2004年11月27日 ガヤ:わたし金のネックレスがほしいの。

さて、昨夜は知らないおじさん二人の間で、ベッドを同じくして眠ることになった私ですが、一昨日は列車泊(しかも早朝着)だったこともあってか、意外とグッスリ寝てしまったのでした。人間の環境適応能力には、驚かされるばかりです。

グッスリ寝てしまったので、朝起きた後は、荷物を整理したり服を出したりする風を装いながら、一応カバンの中身などをチェック。とくに取られているモノやお金はなさそう・・・う~ん、疑い過ぎ?

朝食を(もう、家族の一員かのごとく)ご一緒した後、(特にお願いしたわけではないのだが)今日は「スジャータの村」とか言うところに連れていってもらいました。なにやら、ブッダが修行のために使ったという、ありがたい洞穴があるのだそうです。連れて行かれるがままに、言われるがままに、「へぇ~」とか「ほぉ~」とか相槌を打ちつづけながら、それほど行きたいわけでもない、よくわからないところを見続ける、私。

どこへ行っても、観光客など皆無だし、英語の看板や説明文などないし、ぶっちゃけ本当はどこに連れていかれているのかさえ、よくわからない状態でした。内心は「さて、そろそろ、このあとどうやって、脱出のきっかけをつくろうか?」と、考えを巡らせているばかりでした。

「スジャータの村」の次は、ガヤのローカル映画館へ連れて行かれ、ヒンディー映画を見ました。

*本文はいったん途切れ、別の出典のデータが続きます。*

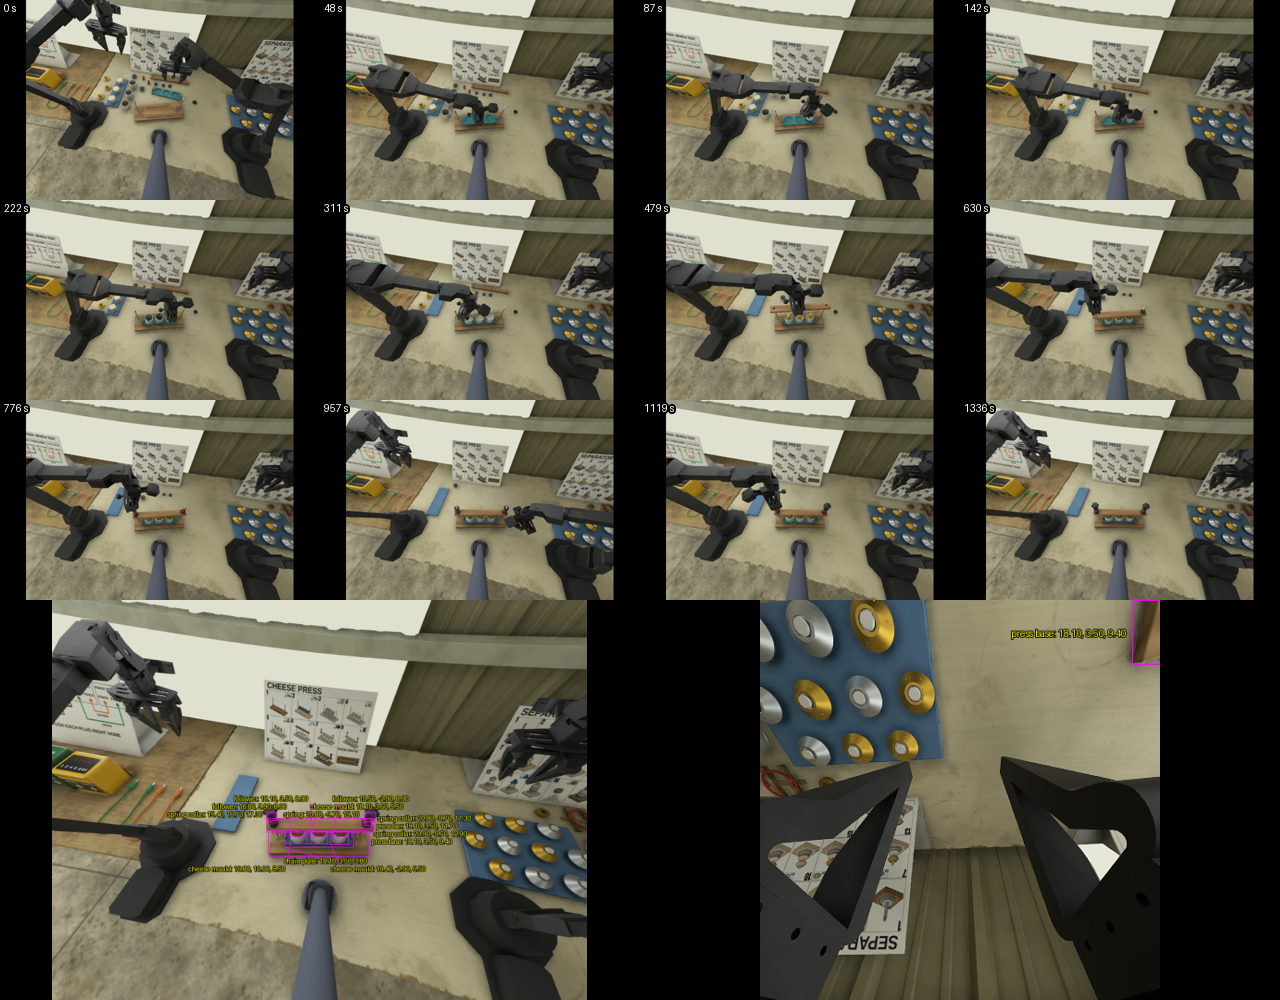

やっぱり、踊りと歌が半分かそれ以上あり、もちろんヒンディー語オンリーなため何言っているのかさっぱりな私でも、なんとなくストーリーがつかめそうなところ、インド映画だなぁと思ったのでした。

入場料がいくらだったのか知りませんが、日本の映画館のようなソフトな椅子などなく、木製のベンチみたいなのがズラーっとならび、それでも地元のインド人たちがザワザワとひしめきあいごった返し、映画の場面が盛り上がってくると我慢できずに声を上げたり、立ち上がって踊りだしたり(そして後ろのお客さんに文句を言われる)する、インド人客たちを見て、なんだか映画そのもの以上に価値のある光景を垣間見られたような、そんな気がしたのでした。

さて、ここまでは順調でしたが、ついにその時が来ました。問題はこの素敵な現地体験の後に起こったのでした。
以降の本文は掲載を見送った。